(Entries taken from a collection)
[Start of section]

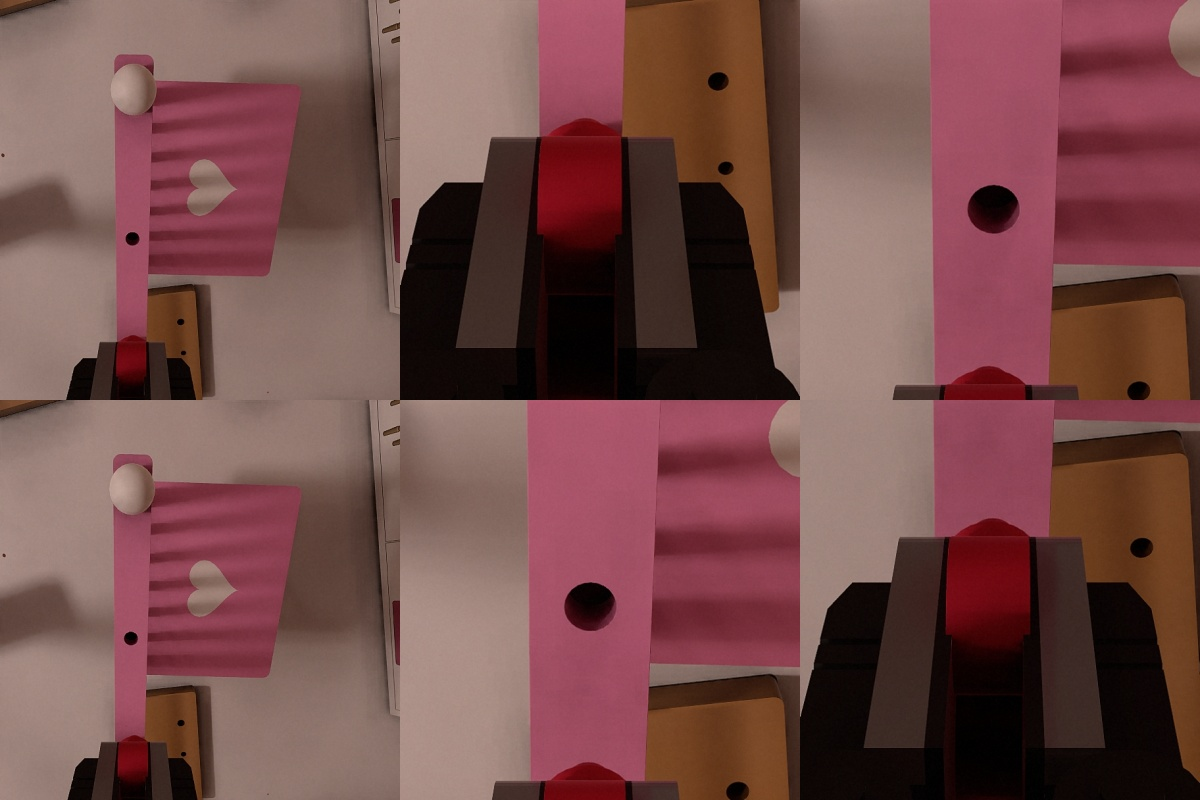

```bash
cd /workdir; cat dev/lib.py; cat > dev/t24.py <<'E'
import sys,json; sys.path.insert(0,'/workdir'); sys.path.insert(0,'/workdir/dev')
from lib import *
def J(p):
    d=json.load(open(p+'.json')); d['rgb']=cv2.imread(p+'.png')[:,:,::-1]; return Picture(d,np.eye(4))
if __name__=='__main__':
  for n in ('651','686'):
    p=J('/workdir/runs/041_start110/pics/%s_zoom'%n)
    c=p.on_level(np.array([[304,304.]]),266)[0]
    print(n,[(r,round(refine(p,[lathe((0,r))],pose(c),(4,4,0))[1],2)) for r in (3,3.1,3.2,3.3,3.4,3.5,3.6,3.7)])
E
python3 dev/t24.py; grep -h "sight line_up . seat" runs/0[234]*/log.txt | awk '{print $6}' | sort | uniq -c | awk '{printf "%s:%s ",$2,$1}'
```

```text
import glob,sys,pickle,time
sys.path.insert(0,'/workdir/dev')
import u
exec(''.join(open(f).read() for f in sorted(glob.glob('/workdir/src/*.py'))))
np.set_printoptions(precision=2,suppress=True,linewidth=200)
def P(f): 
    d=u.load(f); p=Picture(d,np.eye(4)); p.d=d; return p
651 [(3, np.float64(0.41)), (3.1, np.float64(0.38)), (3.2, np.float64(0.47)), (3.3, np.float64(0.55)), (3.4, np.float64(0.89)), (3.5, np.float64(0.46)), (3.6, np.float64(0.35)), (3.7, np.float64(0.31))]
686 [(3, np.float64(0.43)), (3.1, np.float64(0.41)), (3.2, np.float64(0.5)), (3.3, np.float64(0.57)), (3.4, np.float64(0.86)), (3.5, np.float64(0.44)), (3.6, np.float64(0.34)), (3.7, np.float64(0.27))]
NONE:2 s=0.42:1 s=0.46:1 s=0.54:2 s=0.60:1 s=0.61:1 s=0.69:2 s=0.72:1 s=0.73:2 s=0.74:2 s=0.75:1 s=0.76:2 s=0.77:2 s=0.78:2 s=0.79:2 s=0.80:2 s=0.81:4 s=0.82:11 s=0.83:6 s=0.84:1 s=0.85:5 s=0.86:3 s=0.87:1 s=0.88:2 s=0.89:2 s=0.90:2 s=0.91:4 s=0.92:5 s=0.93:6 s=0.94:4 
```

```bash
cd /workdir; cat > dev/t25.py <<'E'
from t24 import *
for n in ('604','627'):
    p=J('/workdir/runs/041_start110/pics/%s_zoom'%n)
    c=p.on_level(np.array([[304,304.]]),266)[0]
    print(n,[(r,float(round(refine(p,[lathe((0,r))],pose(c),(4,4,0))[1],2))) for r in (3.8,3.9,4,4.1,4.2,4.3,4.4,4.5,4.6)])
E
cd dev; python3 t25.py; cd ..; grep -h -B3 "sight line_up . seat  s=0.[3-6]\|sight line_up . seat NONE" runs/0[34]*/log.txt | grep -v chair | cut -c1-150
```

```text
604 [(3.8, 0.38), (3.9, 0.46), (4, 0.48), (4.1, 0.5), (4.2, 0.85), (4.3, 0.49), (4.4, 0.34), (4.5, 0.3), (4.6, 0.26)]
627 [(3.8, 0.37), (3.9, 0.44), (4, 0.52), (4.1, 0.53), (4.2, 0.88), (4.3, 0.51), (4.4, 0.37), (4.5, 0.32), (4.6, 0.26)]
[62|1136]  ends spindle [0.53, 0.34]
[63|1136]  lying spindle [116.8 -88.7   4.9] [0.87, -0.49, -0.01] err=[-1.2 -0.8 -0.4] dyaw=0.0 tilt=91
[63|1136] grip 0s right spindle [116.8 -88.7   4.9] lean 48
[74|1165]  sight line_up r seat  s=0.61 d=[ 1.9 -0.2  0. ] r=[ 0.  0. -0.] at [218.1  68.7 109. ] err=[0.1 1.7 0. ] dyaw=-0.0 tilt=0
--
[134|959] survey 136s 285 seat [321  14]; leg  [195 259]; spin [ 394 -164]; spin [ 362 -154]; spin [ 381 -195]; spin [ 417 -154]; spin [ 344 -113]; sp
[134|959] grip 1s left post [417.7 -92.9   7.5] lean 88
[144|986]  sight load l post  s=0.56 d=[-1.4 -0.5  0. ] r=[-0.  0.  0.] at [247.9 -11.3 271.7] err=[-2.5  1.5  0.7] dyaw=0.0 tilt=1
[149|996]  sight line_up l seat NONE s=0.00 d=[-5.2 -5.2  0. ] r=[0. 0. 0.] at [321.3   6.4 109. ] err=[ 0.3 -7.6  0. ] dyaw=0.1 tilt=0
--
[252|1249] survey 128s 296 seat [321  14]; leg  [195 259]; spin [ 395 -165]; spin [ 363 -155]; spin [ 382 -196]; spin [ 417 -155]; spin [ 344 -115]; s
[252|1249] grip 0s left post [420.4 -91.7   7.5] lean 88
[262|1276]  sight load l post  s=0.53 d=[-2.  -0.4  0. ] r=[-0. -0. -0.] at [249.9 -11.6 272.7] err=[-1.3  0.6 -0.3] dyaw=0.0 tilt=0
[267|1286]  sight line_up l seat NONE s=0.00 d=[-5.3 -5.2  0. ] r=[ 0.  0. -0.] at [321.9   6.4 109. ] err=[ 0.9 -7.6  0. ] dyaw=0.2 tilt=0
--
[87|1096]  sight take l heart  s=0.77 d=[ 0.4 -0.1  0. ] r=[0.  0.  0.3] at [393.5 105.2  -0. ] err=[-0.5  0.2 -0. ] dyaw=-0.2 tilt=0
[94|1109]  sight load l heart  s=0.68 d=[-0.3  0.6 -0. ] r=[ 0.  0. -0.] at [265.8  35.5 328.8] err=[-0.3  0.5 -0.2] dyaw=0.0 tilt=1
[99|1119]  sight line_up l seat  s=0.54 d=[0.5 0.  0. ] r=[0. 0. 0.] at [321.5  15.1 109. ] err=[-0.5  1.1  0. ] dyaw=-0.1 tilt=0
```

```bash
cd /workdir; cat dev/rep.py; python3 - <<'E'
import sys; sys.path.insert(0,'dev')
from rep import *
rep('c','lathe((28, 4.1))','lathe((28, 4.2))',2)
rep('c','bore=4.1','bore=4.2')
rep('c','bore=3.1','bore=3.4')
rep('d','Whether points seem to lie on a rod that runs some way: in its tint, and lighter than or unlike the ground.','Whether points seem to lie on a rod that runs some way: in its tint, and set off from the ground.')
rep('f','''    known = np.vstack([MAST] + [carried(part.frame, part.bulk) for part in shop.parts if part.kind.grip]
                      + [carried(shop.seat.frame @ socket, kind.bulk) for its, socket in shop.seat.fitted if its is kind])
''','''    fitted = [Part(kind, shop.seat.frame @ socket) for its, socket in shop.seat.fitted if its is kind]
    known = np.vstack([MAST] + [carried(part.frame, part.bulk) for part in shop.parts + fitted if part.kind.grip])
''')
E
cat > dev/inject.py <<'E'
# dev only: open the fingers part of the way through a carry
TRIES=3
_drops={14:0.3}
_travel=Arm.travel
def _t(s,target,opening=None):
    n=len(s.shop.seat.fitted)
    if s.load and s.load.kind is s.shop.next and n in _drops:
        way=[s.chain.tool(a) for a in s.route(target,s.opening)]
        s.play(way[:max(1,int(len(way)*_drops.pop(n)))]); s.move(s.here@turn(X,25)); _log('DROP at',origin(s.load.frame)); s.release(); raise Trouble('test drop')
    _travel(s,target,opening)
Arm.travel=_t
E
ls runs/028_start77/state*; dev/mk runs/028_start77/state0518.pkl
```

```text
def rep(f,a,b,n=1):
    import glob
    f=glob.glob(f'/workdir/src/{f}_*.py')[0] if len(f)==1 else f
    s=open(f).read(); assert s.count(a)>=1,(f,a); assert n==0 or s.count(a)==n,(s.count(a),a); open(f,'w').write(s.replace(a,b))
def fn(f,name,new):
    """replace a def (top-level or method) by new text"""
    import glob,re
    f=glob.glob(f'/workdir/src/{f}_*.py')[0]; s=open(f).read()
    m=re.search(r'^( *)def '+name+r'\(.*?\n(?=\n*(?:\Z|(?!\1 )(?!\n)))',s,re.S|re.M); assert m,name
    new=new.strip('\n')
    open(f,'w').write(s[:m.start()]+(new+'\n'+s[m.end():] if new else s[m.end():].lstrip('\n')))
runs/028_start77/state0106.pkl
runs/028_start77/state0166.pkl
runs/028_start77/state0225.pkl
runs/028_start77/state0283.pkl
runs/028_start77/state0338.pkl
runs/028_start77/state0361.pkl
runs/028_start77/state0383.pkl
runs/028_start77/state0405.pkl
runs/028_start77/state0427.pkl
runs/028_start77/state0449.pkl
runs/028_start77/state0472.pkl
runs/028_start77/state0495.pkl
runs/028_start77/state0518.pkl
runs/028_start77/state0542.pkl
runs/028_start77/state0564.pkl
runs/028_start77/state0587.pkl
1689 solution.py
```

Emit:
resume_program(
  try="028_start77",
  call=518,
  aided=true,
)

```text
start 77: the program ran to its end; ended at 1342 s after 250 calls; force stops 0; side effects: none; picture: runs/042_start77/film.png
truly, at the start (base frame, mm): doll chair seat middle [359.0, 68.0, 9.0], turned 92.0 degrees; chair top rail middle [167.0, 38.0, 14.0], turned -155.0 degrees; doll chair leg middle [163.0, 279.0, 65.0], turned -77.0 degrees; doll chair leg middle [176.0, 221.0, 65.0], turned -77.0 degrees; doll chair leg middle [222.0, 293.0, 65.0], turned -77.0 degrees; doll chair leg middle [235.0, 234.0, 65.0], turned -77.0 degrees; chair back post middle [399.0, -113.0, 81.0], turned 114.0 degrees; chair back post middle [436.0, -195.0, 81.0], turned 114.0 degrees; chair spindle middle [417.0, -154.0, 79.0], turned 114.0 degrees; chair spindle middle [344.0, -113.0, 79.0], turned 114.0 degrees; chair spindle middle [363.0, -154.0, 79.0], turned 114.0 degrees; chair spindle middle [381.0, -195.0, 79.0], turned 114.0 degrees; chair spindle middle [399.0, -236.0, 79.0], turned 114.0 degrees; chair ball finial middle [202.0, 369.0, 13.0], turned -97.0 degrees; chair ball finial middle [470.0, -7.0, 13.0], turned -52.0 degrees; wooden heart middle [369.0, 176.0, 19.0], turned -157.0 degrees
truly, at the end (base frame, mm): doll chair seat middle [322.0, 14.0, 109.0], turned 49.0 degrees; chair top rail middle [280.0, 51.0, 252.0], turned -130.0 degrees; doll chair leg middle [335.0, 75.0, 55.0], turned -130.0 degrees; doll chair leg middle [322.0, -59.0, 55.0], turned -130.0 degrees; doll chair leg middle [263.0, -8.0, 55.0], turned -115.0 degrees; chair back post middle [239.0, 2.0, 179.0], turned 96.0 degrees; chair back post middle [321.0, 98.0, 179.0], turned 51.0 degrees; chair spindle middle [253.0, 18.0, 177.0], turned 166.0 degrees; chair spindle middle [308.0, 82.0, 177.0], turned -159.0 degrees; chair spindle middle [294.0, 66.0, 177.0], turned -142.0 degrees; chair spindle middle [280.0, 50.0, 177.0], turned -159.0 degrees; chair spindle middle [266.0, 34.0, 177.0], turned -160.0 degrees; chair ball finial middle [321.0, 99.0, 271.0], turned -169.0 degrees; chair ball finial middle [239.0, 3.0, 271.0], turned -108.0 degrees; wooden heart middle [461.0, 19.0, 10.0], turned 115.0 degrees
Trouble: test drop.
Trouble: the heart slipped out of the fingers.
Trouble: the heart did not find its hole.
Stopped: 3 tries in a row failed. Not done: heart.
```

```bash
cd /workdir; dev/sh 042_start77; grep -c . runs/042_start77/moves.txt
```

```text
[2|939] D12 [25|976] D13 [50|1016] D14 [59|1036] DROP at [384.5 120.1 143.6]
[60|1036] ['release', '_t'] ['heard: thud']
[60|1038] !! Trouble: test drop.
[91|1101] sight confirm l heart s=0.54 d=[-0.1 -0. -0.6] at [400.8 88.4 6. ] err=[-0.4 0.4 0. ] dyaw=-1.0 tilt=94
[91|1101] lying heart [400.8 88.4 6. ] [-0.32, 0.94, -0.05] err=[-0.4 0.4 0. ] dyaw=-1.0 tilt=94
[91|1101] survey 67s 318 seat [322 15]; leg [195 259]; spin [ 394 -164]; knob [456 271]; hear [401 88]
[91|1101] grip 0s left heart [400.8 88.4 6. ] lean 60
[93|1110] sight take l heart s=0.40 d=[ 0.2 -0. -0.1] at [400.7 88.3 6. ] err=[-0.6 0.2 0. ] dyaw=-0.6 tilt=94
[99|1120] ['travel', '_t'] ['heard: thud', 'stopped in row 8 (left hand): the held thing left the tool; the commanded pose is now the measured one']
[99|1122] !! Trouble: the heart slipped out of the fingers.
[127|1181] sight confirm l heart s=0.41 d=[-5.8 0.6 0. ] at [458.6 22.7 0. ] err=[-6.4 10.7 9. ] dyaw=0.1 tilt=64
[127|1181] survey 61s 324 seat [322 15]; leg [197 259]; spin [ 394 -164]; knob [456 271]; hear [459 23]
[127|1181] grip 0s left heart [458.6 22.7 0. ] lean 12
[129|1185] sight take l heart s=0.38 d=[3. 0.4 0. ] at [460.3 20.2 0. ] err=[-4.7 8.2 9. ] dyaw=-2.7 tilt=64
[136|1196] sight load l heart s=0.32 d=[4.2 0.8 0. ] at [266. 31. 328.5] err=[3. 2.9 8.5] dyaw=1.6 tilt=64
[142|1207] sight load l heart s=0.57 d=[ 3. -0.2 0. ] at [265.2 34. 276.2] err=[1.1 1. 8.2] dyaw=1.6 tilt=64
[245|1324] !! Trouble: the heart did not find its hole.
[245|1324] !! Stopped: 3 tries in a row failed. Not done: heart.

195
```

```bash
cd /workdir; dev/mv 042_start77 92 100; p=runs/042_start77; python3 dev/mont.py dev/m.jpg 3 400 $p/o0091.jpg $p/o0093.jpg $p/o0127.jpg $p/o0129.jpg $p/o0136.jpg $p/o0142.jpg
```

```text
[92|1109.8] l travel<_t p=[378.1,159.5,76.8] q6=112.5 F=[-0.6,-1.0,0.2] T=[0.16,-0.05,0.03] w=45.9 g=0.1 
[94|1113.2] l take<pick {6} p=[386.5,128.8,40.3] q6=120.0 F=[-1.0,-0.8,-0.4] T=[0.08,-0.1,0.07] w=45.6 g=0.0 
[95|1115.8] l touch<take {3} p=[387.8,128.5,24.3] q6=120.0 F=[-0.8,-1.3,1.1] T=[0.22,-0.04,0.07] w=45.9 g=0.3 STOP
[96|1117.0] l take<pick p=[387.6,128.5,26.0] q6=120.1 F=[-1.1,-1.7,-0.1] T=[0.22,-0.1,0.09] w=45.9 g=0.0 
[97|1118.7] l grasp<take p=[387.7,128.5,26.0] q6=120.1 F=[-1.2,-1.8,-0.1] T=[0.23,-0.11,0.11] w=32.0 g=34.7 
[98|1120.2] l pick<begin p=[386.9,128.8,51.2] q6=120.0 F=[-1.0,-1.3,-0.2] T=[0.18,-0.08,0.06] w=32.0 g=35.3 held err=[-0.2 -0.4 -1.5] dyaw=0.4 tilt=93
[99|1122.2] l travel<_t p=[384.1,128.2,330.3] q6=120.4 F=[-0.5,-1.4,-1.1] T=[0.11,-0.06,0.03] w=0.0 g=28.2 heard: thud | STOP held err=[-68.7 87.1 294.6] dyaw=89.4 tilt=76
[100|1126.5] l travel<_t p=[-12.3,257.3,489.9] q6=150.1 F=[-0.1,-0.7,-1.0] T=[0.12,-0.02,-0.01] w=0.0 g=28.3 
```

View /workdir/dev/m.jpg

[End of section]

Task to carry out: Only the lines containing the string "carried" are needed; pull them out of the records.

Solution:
rep('f','''    known = np.vstack([MAST] + [carried(part.frame, part.bulk) for part in shop.parts if part.kind.grip]
                      + [carried(shop.seat.frame @ socket, kind.bulk) for its, socket in shop.seat.fitted if its is kind])
    known = np.vstack([MAST] + [carried(part.frame, part.bulk) for part in shop.parts + fitted if part.kind.grip])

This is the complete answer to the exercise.